Was it all an act? Monroe biographers have wondered ever since. It must have been to some extent, because, as we all know, angels of sex aren’t real. Nobody is actually continually, instrinsically delighted to serve you with no strings attached, not the greeter at Wal-Mart, not a stripper, not your mother.
Mailer wisely refuses to create a false dichotomy between the image and the woman. He’s not impressed by the Norma Jeane Baker vs. Marilyn Monroe cliches. She cold be open, playful, and lusty. But she was a person with needs, ambitions, and limits of her own. In “My Week With Marilyn,” we see how manipulative and demanding she could be. Mailer is no feminist, but he is blunt about the fact that, as an aspiring Hollywood starlet with little education and few connections, Monroe was expected to sleep with powerful men to advance her career. A true angel of sex wouldn’t fuck for professional advancement. “Angel of sex” would be its own credential.
Mailer is equally upfront about the fact that Monroe enjoyed sex and romance for their own sake and defied many of the restrictive sexual mores of her era. An angel of sex might fuck for fun, but it would be less than angelic to pursue some men and reject others, as the real Marilyn did.
Siegel thinks that discussions of Monroe’s intelligence detract from discussions of her sexuality:
It’s too bad that the question of sex is so strangely repressed when talking about Monroe. Instead attention is focused on her love of books, her intense desire to become a serious artist by studying with Lee Strasberg at the Actors Studio, her attachment to powerful intellectual figures like Miller, Elia Kazan, Strasberg, the poet Norman Rosten, and her last psychiatrist, Ralph Greenson. These mostly Jewish figures seemed to supply to Monroe the paternal wisdom, authority, and family feeling she had never known. Their status as immigrants, or the children of immigrants, who remade themselves seemed to strike a resonant chord in the divided self that was Norma Jeane/Marilyn Monroe.
Monroe’s intelligence was real, and her wish to flee the temptations and compulsions of the body for the life of the mind poignant, but one thing is certain: her interest in Joyce’s Ulysses or Camus’ The Fall had nothing to do with her longevity on the screen. It was, above all, her sexual allure that made her so magnetizing. This is why the absence of unsentimental discussion about her sexuality is so disappointing.

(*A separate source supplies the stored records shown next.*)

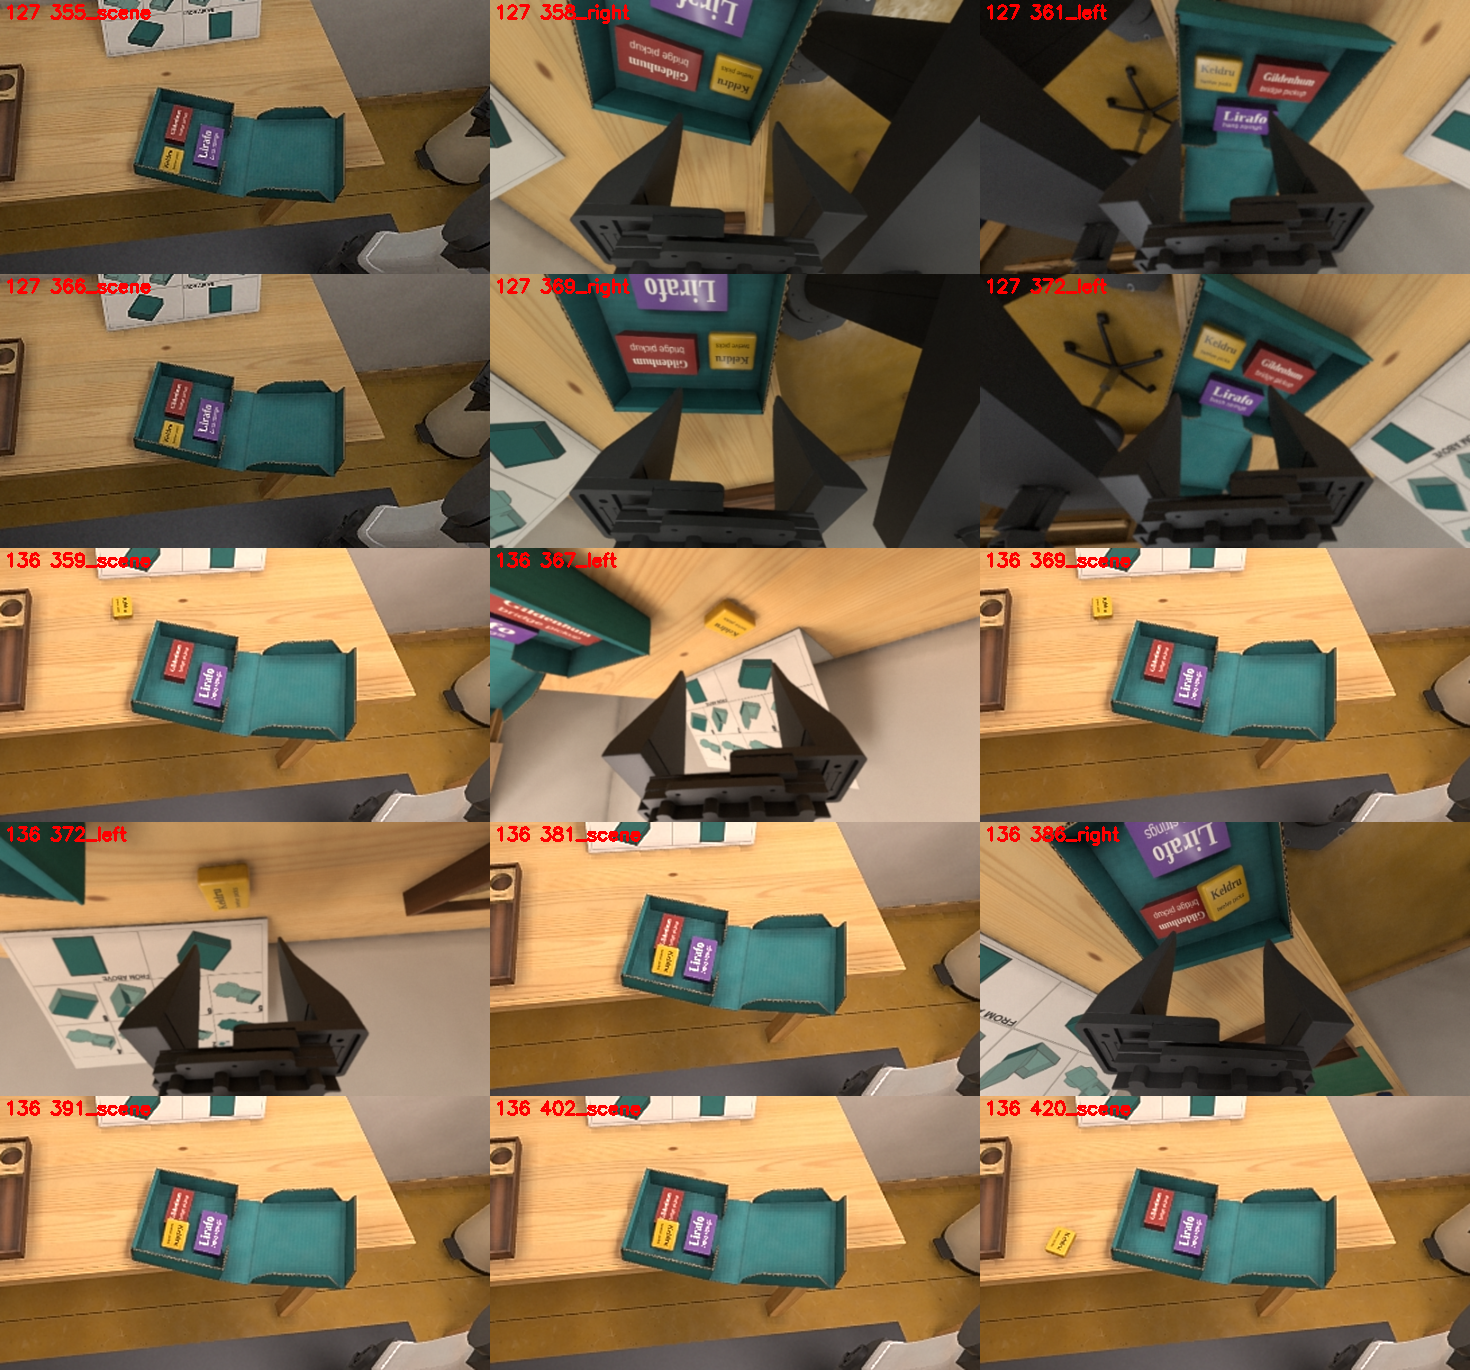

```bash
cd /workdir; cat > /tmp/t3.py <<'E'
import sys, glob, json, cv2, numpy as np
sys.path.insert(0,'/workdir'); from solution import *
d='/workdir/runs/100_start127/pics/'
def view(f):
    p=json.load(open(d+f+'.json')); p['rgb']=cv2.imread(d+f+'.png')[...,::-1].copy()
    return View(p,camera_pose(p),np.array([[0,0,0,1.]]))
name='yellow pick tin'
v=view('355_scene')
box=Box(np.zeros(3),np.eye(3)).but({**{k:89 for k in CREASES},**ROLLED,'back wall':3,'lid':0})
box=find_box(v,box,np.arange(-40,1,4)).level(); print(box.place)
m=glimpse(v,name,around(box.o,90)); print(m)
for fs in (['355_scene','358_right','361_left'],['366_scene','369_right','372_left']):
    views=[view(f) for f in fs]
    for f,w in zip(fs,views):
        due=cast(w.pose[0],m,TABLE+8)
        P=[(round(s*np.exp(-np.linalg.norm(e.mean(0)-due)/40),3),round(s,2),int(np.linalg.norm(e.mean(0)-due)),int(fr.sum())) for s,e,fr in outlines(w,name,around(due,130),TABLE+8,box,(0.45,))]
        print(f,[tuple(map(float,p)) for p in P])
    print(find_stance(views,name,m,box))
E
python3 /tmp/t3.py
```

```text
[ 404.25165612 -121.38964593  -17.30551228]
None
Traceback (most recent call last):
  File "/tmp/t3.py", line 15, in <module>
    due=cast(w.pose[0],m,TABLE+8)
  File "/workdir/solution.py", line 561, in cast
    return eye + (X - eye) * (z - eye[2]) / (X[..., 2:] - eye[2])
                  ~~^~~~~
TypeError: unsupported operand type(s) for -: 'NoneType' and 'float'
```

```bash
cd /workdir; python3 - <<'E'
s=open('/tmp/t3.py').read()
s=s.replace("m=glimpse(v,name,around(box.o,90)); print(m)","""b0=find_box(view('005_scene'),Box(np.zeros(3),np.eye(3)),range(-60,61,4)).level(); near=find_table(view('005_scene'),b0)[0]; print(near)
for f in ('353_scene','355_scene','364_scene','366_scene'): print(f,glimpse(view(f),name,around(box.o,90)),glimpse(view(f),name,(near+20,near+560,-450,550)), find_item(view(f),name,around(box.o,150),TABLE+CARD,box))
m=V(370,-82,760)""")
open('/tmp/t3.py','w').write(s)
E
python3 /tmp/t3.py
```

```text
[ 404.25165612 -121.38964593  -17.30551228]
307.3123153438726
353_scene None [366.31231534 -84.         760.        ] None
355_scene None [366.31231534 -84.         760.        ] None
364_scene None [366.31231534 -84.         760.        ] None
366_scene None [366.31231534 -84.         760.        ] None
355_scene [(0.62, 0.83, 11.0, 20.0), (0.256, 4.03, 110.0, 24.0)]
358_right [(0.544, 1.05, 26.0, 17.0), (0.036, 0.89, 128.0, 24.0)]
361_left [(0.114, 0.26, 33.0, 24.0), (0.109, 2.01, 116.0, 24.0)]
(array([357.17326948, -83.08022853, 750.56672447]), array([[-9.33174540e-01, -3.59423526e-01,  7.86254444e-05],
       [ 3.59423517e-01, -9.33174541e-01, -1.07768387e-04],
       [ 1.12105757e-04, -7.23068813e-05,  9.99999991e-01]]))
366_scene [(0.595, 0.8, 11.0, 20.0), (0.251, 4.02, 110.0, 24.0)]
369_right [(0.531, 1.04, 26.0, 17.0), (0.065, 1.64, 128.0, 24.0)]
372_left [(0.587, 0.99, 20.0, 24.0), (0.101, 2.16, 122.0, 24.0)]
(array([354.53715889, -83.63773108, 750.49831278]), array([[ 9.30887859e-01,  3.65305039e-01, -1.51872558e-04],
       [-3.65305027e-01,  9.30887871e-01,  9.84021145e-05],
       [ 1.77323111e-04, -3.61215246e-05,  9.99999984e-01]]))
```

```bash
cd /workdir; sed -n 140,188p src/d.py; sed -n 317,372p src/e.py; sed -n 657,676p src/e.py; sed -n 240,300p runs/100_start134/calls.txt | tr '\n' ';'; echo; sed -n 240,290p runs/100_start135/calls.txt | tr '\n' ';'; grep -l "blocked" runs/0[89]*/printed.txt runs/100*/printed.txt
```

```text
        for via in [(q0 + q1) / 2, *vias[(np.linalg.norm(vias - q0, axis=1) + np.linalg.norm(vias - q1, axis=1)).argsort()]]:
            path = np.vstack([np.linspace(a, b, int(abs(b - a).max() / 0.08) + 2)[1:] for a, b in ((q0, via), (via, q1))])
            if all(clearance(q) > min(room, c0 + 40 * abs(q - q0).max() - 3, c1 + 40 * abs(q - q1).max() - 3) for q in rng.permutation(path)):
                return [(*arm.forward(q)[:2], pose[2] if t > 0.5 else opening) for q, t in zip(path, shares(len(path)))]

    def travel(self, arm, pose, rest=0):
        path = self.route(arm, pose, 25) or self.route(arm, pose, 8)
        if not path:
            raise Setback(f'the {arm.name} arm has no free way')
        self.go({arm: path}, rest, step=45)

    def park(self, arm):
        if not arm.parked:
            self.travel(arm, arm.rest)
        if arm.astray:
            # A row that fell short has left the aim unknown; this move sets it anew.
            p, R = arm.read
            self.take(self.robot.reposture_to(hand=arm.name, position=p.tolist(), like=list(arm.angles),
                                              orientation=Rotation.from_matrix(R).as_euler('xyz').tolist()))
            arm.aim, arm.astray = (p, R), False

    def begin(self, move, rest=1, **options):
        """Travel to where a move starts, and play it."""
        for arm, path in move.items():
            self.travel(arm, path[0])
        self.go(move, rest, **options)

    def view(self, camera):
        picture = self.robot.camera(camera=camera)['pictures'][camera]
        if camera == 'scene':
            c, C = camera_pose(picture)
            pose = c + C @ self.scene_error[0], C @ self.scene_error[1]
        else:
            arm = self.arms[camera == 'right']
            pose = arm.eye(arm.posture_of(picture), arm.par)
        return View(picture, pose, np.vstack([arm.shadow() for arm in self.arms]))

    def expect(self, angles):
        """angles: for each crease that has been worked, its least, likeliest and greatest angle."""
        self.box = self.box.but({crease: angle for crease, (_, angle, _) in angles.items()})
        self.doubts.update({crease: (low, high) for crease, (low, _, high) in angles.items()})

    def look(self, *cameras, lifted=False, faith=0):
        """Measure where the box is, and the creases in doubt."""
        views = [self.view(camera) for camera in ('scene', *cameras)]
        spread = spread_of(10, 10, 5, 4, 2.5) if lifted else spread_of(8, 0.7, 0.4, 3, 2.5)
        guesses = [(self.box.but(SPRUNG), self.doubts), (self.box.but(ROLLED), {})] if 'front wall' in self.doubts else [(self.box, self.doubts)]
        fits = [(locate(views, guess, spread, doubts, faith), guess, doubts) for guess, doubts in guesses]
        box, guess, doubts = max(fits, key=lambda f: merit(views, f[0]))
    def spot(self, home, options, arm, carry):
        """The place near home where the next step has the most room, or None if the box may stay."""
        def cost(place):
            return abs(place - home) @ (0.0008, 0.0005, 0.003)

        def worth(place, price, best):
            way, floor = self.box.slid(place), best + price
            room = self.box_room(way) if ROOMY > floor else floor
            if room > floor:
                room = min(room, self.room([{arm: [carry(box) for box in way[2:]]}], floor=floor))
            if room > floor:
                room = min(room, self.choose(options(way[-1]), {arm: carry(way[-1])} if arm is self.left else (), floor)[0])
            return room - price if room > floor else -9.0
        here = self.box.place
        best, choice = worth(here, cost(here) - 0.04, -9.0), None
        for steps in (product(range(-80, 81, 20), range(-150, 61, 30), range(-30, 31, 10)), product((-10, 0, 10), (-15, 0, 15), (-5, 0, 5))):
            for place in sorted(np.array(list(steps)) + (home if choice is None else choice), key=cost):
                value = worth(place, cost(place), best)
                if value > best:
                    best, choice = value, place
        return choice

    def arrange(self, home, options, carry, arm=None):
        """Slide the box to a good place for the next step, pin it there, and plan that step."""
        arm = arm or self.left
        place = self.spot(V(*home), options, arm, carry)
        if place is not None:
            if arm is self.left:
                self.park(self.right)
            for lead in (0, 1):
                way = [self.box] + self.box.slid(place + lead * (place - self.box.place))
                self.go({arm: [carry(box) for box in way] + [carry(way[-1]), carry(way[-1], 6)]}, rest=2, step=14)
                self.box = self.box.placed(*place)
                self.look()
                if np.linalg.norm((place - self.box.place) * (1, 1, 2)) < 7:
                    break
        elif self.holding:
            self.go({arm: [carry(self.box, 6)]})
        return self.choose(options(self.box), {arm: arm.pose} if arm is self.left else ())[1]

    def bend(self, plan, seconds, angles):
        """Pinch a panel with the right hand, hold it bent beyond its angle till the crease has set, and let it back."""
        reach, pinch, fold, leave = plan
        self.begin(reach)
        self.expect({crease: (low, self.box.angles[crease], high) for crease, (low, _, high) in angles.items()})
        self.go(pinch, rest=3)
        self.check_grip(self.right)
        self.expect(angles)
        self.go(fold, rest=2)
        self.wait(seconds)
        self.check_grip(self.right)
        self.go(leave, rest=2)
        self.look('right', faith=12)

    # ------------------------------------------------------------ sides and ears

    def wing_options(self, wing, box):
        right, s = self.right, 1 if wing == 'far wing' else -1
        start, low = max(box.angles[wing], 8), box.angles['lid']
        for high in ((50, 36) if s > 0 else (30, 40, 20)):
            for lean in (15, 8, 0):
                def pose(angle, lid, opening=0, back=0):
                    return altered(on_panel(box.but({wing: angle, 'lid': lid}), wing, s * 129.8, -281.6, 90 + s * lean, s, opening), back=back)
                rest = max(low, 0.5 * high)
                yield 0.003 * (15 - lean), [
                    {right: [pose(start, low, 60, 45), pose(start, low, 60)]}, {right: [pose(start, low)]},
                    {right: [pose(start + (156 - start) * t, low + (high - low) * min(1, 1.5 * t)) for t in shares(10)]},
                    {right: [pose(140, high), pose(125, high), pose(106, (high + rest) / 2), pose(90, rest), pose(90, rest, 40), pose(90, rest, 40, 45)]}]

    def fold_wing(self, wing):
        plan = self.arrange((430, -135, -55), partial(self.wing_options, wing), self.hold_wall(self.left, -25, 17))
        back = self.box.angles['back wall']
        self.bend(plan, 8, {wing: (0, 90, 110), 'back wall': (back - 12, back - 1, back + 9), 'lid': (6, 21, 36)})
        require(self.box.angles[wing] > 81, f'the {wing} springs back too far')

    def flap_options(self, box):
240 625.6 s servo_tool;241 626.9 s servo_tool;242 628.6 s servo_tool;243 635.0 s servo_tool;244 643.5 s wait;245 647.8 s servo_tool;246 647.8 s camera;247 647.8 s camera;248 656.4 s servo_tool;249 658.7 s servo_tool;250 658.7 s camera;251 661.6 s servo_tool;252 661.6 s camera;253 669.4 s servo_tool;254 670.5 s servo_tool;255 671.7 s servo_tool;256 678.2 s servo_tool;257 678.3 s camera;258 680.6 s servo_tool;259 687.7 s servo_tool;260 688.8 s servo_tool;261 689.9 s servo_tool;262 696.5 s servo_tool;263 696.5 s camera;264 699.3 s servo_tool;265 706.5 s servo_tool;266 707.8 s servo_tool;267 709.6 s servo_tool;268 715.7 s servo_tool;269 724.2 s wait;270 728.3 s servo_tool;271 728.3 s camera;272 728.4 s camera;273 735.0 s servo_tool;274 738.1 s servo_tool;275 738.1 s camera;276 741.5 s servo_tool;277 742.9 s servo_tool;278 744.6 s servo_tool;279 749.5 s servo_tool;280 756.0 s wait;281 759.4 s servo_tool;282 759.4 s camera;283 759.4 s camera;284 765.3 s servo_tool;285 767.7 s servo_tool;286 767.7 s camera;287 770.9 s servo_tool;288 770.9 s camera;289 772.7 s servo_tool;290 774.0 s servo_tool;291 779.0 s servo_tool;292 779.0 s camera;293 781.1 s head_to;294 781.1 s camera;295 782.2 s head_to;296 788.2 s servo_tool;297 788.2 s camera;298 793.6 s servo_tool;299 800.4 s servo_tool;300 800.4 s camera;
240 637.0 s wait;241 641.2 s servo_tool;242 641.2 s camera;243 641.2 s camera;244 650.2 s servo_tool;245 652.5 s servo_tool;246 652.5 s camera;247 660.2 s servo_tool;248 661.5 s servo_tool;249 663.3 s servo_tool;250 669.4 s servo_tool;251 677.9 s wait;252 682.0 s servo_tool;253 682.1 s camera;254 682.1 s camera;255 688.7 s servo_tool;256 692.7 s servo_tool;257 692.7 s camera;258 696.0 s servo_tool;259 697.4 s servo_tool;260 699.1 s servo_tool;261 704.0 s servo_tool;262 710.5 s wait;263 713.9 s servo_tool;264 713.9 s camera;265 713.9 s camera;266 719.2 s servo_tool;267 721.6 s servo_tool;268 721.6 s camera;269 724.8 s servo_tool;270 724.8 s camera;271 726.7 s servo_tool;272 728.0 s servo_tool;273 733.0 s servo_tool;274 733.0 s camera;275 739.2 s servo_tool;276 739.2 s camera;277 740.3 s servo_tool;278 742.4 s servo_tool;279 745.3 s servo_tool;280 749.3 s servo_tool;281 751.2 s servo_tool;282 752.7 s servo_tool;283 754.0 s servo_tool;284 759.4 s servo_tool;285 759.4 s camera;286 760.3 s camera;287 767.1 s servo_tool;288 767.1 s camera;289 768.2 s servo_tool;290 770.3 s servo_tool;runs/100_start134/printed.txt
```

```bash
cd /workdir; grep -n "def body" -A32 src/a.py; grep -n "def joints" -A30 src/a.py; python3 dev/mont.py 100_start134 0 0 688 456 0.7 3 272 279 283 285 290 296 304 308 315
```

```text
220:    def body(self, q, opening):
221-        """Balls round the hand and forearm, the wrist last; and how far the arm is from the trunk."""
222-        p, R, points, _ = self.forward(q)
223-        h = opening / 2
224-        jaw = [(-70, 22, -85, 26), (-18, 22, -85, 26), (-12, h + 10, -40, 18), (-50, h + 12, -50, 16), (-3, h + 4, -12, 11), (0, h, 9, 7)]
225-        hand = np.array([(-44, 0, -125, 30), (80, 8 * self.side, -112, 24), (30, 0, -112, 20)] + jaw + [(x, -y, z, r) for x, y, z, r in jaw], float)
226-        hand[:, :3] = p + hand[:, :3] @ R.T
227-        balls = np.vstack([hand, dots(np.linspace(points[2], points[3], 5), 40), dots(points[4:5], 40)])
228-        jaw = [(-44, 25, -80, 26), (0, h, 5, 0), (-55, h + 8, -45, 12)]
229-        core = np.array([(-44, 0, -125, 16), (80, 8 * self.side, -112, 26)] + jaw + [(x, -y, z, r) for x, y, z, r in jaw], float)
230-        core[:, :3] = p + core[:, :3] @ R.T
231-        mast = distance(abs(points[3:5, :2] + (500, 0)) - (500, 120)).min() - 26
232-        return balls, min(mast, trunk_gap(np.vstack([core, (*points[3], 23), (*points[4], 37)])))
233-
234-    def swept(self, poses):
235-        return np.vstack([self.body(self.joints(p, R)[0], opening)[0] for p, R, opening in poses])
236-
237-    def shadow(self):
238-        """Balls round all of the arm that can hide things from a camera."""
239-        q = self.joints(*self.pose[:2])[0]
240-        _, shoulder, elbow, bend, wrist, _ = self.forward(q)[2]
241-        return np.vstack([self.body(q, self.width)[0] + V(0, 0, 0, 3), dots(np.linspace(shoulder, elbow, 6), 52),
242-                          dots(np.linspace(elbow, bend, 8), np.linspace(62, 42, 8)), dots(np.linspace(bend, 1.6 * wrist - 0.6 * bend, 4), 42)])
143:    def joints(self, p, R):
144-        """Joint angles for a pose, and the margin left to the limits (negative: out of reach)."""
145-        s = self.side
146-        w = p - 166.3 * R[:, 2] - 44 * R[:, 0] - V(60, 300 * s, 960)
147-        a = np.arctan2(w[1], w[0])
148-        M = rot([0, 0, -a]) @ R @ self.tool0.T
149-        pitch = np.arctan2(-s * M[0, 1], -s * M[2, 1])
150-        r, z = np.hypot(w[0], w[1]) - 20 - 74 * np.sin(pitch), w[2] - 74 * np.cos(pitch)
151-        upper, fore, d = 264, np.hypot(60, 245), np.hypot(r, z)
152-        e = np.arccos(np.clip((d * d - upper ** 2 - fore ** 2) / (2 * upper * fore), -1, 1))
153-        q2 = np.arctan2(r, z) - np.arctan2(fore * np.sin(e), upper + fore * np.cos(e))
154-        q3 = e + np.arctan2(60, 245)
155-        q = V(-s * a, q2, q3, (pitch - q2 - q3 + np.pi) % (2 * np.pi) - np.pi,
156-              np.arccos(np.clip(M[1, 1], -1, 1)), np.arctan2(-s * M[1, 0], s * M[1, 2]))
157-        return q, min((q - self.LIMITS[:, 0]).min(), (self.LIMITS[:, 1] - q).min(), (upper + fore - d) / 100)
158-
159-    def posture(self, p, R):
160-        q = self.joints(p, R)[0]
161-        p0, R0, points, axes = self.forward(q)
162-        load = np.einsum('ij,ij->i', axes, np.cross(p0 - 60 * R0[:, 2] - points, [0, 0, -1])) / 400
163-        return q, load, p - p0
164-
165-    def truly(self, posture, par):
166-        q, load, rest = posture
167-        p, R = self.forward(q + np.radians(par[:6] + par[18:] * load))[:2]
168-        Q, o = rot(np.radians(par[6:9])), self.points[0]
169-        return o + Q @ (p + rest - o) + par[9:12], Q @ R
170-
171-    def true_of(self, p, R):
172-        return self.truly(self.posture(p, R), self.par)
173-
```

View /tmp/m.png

Siegel conflates Monroe’s sexual allure and her sexuality, as if it were a foregone conclusion that those were the same thing. “My Week With Marilyn” is all about Monroe’s sexual allure. Almost every scene shows someone gaping at her. Most of the laughs come from seeing Monroe vamping and men slobbering.
What we don’t see, and shouldn’t automatically expect to see in a movie about Monroe on the brink of physical and emotional collapse, is lust for her 23-year-old babysitter. “My Week With Marilyn” is a lousy movie, but at least it doesn’t twist the historical record to make Monroe into the angel of sex.